But I struggled. I wouldn’t be able to locate my tailbone at the best of times, and Kawakami’s instructions to let go of any mental image of this body part and to truly feel it didn’t make it any easier. I tried to mentally scan through my nether regions, hoping for some sort of signal from the bottom of my spine, but my attention kept shifting elsewhere: the wisps of incense smoke lingering in the air, the rain tip-tapping on the shoji-paper screens on the windows.

After a while in suspended silence, a copper bell rang to mark the end of my first-ever zazen meditation. Over matcha and sweet mochi, Kawakami (whose family has been taking care of this 16th-century temple for the last 120 years) gave me a primer on Zen, a Buddhist philosophy with roots in India and China. We dove into the differences between wisdom and knowledge, and how the wordy thoughts in our head are mere metaphors for our existence. But beyond those wooly ancient wisdoms, Kawakami looked at the present. “Human culture is increasingly focused on controlling the things around us,” he said. “The pandemic taught us to simply accept—to deal with what life throws at you.”

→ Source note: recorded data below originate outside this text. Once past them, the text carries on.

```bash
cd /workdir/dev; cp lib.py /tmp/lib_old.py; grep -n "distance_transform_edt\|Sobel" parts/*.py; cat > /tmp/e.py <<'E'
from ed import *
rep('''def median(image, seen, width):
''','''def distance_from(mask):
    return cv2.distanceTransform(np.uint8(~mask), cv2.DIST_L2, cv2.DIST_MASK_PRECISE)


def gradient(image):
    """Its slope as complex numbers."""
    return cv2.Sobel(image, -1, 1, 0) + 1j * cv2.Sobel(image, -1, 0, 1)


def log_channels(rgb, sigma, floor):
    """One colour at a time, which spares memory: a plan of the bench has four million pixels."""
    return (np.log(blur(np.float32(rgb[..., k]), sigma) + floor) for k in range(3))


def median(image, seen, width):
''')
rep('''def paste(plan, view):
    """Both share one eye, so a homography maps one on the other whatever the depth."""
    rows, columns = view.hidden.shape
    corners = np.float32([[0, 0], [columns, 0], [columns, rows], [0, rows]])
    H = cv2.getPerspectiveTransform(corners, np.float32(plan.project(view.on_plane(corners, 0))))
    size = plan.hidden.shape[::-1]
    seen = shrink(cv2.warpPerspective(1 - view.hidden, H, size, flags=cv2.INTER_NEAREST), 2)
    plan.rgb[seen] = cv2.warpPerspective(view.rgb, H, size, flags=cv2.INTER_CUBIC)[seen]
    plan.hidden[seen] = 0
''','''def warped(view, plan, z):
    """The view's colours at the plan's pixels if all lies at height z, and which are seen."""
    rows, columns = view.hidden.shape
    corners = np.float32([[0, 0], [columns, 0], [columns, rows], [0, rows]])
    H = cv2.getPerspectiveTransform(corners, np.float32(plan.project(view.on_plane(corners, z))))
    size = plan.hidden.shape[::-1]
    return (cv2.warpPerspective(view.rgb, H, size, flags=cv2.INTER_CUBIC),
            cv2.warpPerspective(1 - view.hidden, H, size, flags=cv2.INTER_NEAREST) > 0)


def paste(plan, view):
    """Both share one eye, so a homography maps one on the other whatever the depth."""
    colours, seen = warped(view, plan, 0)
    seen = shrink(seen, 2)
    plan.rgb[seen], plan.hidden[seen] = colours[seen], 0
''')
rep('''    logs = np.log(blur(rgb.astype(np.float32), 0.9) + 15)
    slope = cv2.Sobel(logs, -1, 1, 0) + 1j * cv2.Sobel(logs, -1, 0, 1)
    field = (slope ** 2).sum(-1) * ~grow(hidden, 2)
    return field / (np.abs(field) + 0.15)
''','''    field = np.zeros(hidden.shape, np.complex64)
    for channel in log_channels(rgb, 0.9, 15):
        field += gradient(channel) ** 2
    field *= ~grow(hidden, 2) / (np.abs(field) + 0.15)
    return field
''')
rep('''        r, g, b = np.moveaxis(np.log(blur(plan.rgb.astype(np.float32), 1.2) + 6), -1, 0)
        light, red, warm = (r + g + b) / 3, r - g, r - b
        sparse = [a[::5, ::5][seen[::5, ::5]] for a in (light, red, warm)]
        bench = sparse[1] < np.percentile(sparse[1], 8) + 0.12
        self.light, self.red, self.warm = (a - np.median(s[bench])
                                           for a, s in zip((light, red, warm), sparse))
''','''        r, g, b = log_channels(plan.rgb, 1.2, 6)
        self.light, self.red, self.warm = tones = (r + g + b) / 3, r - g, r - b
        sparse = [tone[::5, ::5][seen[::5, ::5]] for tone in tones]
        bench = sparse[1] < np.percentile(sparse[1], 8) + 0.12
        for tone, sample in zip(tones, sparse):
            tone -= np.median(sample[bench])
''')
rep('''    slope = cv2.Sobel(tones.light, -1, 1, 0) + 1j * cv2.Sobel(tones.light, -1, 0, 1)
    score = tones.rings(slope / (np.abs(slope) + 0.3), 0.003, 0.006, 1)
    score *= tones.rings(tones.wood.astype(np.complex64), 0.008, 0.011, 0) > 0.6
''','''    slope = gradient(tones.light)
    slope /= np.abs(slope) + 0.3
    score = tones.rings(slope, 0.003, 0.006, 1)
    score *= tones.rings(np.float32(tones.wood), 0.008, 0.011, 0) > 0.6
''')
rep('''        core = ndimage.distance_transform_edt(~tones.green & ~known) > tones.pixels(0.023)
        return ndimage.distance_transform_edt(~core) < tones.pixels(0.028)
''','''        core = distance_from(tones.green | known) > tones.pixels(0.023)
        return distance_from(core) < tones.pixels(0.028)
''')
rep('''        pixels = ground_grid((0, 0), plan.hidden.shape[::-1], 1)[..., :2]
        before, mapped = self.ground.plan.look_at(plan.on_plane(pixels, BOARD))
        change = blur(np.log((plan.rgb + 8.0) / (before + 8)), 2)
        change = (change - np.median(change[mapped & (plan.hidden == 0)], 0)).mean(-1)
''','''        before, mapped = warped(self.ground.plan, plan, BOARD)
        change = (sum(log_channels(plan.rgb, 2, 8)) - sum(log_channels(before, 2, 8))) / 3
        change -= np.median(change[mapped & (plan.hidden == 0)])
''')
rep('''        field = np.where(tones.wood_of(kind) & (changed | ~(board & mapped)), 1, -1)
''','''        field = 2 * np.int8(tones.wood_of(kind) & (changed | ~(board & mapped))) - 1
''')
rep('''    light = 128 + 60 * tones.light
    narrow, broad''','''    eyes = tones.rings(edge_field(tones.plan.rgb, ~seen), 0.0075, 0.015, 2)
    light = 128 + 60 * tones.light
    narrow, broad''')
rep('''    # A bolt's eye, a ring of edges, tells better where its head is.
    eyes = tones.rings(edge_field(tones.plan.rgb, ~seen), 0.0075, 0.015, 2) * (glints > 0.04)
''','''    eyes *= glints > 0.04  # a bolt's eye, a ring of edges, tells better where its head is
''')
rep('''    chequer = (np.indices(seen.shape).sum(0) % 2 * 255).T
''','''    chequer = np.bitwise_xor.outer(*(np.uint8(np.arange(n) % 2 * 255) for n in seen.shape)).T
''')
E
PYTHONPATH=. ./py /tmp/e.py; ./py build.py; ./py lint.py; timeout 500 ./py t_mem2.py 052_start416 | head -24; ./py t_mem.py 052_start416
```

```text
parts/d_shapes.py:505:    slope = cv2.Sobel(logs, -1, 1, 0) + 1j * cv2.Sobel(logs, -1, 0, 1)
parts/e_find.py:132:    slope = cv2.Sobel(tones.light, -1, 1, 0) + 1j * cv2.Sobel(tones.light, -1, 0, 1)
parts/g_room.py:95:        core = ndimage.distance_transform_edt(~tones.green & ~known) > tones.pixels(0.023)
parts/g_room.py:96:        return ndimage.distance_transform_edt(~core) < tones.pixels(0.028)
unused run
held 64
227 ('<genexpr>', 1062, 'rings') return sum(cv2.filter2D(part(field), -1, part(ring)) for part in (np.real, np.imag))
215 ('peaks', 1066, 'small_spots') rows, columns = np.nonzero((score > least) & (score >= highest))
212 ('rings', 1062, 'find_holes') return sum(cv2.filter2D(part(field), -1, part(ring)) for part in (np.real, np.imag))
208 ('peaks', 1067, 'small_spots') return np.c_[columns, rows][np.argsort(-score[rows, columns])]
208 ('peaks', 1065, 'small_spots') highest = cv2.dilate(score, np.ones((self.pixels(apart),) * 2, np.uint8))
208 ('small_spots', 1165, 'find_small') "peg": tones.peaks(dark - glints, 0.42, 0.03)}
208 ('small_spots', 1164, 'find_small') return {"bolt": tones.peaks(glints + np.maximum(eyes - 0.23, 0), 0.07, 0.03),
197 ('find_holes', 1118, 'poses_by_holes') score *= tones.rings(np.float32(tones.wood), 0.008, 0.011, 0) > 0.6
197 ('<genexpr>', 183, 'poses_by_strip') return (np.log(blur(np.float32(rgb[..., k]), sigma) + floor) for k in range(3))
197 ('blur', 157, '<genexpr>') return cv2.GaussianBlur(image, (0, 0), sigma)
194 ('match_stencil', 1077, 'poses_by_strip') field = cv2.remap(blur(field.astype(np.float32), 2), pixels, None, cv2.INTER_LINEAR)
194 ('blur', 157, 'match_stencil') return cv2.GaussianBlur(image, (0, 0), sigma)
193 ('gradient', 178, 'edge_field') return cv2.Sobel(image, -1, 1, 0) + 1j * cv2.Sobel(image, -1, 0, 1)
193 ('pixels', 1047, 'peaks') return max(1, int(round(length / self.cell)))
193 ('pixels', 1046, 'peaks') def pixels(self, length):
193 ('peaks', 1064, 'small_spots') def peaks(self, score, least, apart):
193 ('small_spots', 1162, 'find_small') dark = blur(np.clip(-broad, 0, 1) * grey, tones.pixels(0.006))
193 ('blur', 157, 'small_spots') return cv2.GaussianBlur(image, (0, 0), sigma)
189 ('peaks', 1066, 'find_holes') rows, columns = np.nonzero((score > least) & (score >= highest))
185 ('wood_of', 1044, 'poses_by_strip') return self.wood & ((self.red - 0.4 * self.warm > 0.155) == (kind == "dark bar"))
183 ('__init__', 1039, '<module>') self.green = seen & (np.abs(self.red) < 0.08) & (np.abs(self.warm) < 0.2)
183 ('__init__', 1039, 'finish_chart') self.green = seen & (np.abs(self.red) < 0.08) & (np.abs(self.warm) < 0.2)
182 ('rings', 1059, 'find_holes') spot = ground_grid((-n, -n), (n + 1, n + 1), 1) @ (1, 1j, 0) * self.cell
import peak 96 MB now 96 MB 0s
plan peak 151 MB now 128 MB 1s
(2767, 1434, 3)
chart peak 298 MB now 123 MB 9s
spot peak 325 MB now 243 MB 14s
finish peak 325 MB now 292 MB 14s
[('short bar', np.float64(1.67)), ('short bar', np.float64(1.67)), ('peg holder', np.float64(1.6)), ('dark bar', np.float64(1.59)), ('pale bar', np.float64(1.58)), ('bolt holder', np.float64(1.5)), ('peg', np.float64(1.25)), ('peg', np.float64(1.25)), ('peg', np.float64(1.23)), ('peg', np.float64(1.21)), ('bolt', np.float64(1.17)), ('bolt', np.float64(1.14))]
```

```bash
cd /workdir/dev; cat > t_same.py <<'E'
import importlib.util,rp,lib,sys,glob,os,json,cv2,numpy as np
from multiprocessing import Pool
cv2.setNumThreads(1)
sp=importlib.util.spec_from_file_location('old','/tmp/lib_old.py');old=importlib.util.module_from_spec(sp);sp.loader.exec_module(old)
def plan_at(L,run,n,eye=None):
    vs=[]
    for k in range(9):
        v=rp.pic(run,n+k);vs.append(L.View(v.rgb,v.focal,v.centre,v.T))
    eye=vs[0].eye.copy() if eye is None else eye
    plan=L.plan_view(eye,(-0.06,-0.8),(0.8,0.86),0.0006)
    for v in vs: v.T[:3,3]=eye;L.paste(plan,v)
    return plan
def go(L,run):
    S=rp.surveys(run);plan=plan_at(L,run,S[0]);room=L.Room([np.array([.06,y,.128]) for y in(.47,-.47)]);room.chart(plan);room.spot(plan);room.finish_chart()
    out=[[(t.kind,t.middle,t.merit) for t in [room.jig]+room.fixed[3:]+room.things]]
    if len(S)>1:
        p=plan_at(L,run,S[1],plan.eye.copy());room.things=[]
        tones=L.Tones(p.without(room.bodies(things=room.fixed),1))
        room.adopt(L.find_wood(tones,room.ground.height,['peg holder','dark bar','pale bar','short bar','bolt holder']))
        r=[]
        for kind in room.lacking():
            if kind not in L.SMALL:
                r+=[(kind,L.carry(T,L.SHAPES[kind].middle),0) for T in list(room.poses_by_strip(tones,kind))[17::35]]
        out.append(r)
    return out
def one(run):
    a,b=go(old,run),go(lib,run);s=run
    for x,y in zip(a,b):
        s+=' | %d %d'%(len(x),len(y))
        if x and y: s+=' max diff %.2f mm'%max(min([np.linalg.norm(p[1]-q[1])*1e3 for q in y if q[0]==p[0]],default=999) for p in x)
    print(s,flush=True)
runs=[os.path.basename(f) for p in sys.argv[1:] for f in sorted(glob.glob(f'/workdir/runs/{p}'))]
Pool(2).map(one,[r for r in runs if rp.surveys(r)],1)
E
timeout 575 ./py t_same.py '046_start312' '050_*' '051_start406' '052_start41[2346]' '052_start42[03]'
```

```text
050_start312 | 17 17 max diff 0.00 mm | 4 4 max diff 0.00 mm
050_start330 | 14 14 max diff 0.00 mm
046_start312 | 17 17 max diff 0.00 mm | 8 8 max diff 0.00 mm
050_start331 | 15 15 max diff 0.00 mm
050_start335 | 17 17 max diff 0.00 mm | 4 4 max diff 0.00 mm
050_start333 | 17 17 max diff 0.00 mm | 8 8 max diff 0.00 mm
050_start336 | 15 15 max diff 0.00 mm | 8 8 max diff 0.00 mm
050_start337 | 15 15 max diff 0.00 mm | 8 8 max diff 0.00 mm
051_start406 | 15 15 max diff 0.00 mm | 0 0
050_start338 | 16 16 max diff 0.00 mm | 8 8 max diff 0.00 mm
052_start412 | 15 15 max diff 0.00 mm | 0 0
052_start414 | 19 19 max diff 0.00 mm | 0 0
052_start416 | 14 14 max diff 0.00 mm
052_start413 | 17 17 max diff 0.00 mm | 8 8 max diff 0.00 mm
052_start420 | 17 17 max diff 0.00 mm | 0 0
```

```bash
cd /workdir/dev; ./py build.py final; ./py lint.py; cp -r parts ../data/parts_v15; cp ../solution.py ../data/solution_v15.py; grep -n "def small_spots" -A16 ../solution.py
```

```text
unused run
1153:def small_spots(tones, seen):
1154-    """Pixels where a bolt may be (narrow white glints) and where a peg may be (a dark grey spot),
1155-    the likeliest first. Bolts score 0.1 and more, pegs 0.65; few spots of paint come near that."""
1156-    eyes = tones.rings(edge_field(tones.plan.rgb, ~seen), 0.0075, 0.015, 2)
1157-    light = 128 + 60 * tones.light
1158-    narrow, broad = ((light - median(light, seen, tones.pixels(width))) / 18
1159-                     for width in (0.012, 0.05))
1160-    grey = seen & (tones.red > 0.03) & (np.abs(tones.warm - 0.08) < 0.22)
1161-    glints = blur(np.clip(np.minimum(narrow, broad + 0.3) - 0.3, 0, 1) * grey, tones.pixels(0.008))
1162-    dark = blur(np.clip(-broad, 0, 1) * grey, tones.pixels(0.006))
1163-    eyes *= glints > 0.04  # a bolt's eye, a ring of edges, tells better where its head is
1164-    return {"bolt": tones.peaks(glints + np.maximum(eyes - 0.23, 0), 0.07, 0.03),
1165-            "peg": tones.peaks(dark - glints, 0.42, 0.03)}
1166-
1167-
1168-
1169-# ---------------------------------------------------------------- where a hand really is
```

The experience (booked via tour operator Red Savannah) was a fitting introduction to my stay at Six Senses Kyoto, which opened this April in the city’s temple-dotted Higashiyama ward. Given the brand’s affinity for sprawling resorts embedded into nature, the urban setting of its Japanese debut—a low-slung building along a busy thoroughfare, and not, like many of its five-star peers, on the forest-covered hills on the outskirts of town—took me by surprise. But from the moment I stepped into the stone-floored lobby, the din of the city had all but disappeared.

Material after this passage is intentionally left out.